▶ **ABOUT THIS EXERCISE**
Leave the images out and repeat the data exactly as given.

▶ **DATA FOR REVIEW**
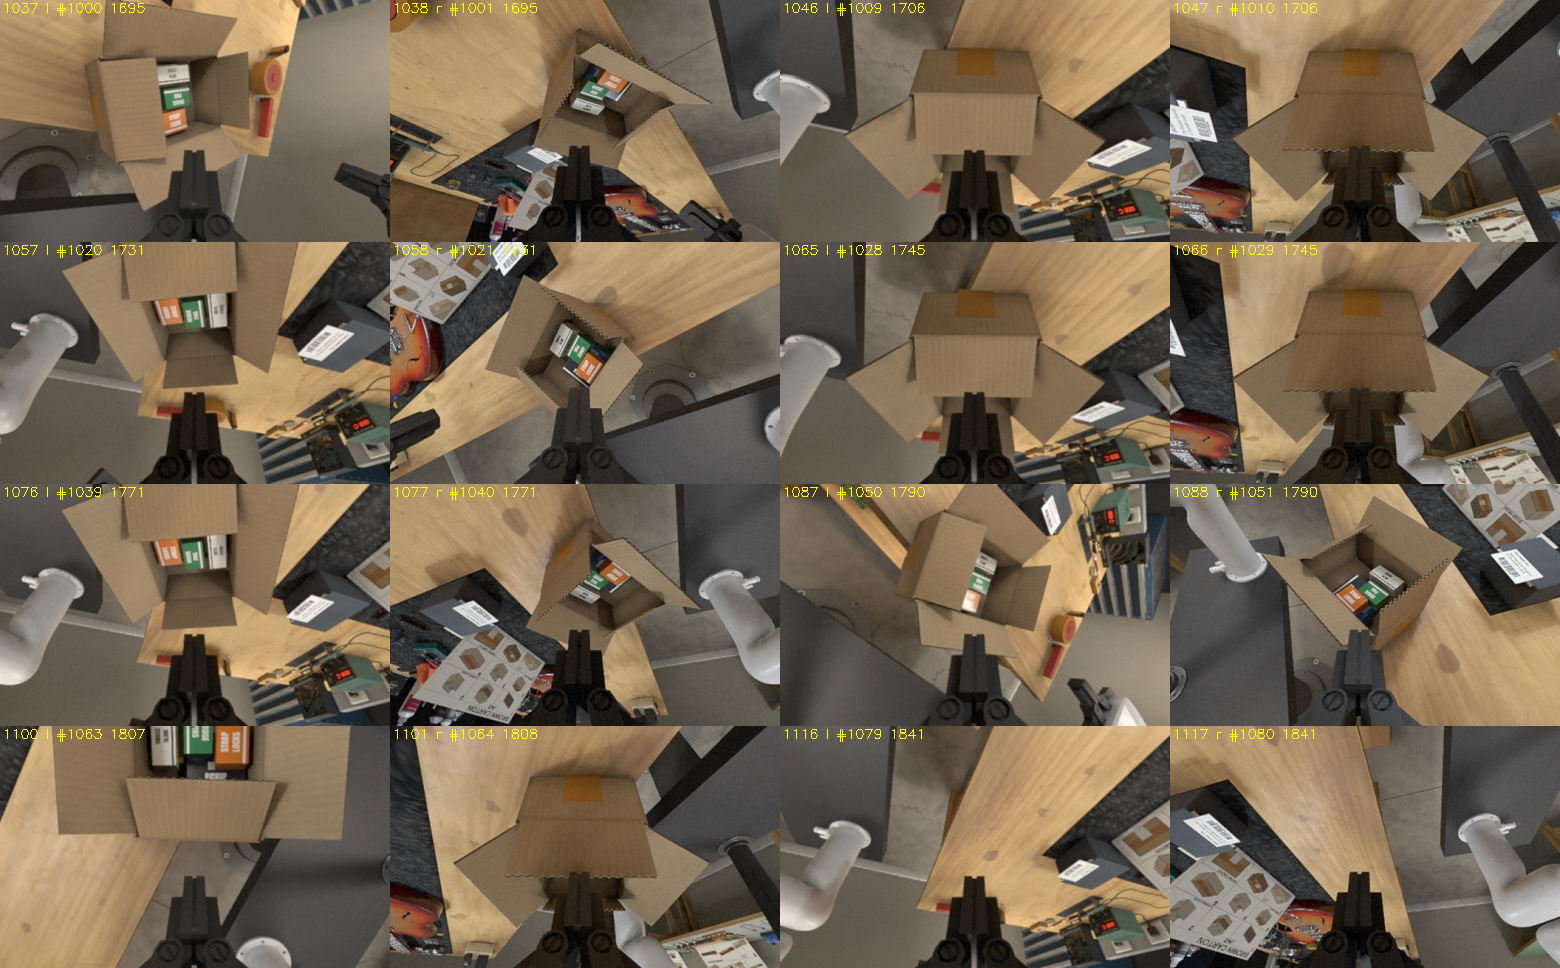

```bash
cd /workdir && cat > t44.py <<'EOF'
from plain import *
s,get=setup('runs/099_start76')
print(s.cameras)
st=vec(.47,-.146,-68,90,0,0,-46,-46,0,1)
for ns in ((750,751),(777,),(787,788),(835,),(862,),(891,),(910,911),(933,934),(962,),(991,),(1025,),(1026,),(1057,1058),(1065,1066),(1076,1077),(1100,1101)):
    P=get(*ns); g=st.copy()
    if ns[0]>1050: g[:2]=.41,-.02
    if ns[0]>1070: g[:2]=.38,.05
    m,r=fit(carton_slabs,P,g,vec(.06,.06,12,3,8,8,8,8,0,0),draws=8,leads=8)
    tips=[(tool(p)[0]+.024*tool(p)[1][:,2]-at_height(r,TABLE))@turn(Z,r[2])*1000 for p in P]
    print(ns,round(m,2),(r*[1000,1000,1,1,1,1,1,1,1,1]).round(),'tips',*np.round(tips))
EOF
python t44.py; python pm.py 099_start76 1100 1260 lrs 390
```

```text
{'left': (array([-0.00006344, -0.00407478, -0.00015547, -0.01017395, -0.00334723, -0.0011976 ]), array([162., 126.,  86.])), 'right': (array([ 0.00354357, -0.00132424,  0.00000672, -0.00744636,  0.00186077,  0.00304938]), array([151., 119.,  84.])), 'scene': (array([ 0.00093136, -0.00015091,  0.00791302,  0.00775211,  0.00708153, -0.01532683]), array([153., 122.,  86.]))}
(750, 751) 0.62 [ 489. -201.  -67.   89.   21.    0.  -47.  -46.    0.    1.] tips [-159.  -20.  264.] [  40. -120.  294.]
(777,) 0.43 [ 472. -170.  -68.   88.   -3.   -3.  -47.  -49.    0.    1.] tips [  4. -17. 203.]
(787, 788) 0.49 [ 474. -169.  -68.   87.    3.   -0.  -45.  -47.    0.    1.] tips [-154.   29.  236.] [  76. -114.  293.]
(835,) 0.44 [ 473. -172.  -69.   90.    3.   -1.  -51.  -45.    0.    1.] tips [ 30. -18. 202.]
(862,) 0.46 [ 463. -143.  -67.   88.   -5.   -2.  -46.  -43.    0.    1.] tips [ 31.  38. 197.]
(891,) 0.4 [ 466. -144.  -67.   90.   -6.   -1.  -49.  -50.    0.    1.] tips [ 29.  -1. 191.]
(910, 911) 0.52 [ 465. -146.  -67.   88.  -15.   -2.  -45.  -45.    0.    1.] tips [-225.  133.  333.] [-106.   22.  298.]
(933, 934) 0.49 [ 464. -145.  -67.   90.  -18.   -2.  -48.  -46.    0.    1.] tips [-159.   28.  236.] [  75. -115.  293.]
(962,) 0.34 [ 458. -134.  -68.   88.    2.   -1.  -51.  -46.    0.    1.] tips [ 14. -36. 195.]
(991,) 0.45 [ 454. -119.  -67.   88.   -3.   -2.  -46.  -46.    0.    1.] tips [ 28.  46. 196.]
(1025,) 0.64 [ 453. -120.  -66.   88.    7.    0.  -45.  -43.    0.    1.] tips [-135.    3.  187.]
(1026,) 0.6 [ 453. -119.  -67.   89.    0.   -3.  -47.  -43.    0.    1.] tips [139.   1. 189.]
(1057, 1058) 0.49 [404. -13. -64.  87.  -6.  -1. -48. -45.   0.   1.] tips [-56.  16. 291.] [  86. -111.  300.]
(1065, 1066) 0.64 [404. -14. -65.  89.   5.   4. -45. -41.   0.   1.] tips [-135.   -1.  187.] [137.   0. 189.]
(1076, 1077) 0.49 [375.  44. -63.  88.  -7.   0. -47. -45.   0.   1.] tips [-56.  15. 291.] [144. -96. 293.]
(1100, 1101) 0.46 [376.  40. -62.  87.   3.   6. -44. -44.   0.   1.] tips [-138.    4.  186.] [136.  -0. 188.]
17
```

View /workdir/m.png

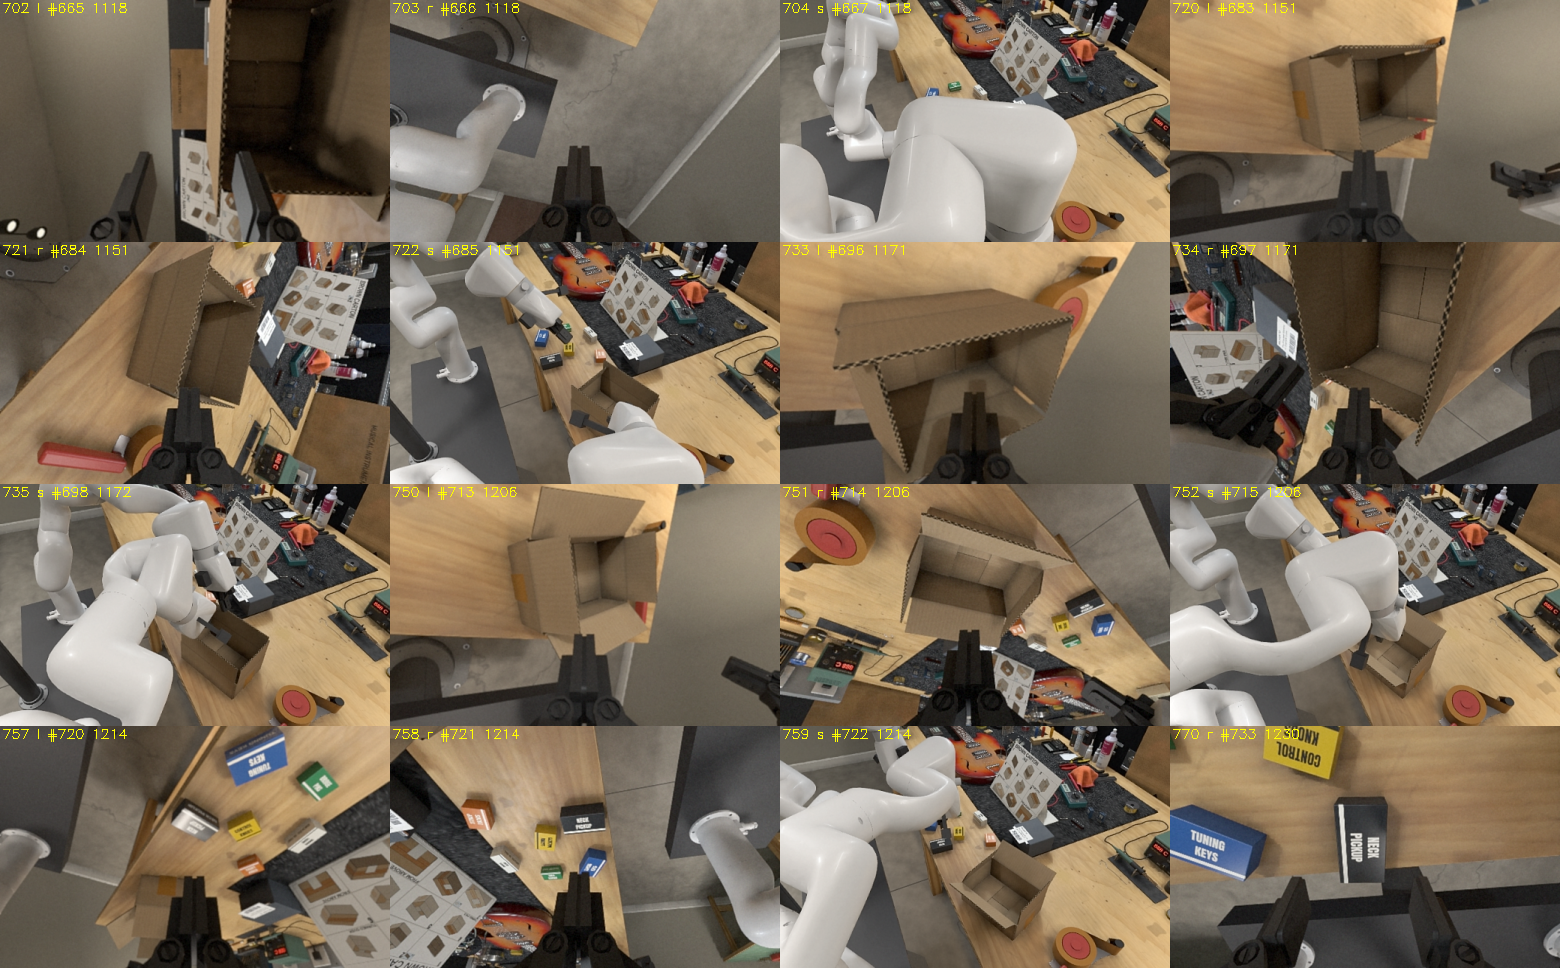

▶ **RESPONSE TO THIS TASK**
```bash
cd /workdir && cat > t44.py <<'EOF'
from plain import *
s,get=setup('runs/099_start76')
print(s.cameras)
st=vec(.47,-.146,-68,90,0,0,-46,-46,0,1)
for ns in ((750,751),(777,),(787,788),(835,),(862,),(891,),(910,911),(933,934),(962,),(991,),(1025,),(1026,),(1057,1058),(1065,1066),(1076,1077),(1100,1101)):
    P=get(*ns); g=st.copy()
    if ns[0]>1050: g[:2]=.41,-.02
    if ns[0]>1070: g[:2]=.38,.05
    m,r=fit(carton_slabs,P,g,vec(.06,.06,12,3,8,8,8,8,0,0),draws=8,leads=8)
    tips=[(tool(p)[0]+.024*tool(p)[1][:,2]-at_height(r,TABLE))@turn(Z,r[2])*1000 for p in P]
    print(ns,round(m,2),(r*[1000,1000,1,1,1,1,1,1,1,1]).round(),'tips',*np.round(tips))
EOF
python t44.py; python pm.py 099_start76 1100 1260 lrs 390
```

```text
{'left': (array([-0.00006344, -0.00407478, -0.00015547, -0.01017395, -0.00334723, -0.0011976 ]), array([162., 126.,  86.])), 'right': (array([ 0.00354357, -0.00132424,  0.00000672, -0.00744636,  0.00186077,  0.00304938]), array([151., 119.,  84.])), 'scene': (array([ 0.00093136, -0.00015091,  0.00791302,  0.00775211,  0.00708153, -0.01532683]), array([153., 122.,  86.]))}
(750, 751) 0.62 [ 489. -201.  -67.   89.   21.    0.  -47.  -46.    0.    1.] tips [-159.  -20.  264.] [  40. -120.  294.]
(777,) 0.43 [ 472. -170.  -68.   88.   -3.   -3.  -47.  -49.    0.    1.] tips [  4. -17. 203.]
(787, 788) 0.49 [ 474. -169.  -68.   87.    3.   -0.  -45.  -47.    0.    1.] tips [-154.   29.  236.] [  76. -114.  293.]
(835,) 0.44 [ 473. -172.  -69.   90.    3.   -1.  -51.  -45.    0.    1.] tips [ 30. -18. 202.]
(862,) 0.46 [ 463. -143.  -67.   88.   -5.   -2.  -46.  -43.    0.    1.] tips [ 31.  38. 197.]
(891,) 0.4 [ 466. -144.  -67.   90.   -6.   -1.  -49.  -50.    0.    1.] tips [ 29.  -1. 191.]
(910, 911) 0.52 [ 465. -146.  -67.   88.  -15.   -2.  -45.  -45.    0.    1.] tips [-225.  133.  333.] [-106.   22.  298.]
(933, 934) 0.49 [ 464. -145.  -67.   90.  -18.   -2.  -48.  -46.    0.    1.] tips [-159.   28.  236.] [  75. -115.  293.]
(962,) 0.34 [ 458. -134.  -68.   88.    2.   -1.  -51.  -46.    0.    1.] tips [ 14. -36. 195.]
(991,) 0.45 [ 454. -119.  -67.   88.   -3.   -2.  -46.  -46.    0.    1.] tips [ 28.  46. 196.]
(1025,) 0.64 [ 453. -120.  -66.   88.    7.    0.  -45.  -43.    0.    1.] tips [-135.    3.  187.]
(1026,) 0.6 [ 453. -119.  -67.   89.    0.   -3.  -47.  -43.    0.    1.] tips [139.   1. 189.]
(1057, 1058) 0.49 [404. -13. -64.  87.  -6.  -1. -48. -45.   0.   1.] tips [-56.  16. 291.] [  86. -111.  300.]
(1065, 1066) 0.64 [404. -14. -65.  89.   5.   4. -45. -41.   0.   1.] tips [-135.   -1.  187.] [137.   0. 189.]
(1076, 1077) 0.49 [375.  44. -63.  88.  -7.   0. -47. -45.   0.   1.] tips [-56.  15. 291.] [144. -96. 293.]
(1100, 1101) 0.46 [376.  40. -62.  87.   3.   6. -44. -44.   0.   1.] tips [-138.    4.  186.] [136.  -0. 188.]
17
```

View /workdir/m.png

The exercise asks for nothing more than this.